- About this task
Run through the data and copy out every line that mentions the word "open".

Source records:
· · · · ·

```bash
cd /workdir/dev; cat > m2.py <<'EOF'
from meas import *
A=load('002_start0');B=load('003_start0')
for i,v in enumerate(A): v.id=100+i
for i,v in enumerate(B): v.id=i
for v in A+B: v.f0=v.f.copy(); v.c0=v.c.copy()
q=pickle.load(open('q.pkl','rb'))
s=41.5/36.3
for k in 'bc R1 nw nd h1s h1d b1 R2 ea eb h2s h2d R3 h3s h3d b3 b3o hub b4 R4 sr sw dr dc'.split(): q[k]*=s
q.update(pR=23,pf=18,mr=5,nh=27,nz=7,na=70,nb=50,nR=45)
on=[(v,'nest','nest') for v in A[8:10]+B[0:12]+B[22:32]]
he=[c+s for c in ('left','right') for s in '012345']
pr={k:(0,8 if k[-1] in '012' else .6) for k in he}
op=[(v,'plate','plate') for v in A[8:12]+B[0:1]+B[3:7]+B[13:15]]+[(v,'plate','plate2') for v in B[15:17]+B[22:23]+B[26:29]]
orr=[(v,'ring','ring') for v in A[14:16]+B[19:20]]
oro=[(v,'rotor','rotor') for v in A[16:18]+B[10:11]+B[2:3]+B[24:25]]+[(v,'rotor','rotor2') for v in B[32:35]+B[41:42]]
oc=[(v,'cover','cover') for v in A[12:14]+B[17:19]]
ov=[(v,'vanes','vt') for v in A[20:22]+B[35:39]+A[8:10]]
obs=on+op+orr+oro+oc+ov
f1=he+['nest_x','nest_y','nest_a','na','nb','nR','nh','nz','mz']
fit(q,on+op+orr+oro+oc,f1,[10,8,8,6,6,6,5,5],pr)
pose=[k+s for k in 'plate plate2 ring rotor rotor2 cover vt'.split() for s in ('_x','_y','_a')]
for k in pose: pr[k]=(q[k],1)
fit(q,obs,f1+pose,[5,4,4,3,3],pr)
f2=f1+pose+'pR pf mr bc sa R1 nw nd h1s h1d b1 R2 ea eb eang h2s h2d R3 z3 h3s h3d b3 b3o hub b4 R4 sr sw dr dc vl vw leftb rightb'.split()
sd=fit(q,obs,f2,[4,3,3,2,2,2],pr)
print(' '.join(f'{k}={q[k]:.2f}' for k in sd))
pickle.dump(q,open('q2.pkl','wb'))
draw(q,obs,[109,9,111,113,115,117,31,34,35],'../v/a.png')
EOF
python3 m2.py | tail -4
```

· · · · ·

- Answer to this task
q=pickle.load(open('q.pkl','rb'))
pickle.dump(q,open('q2.pkl','wb'))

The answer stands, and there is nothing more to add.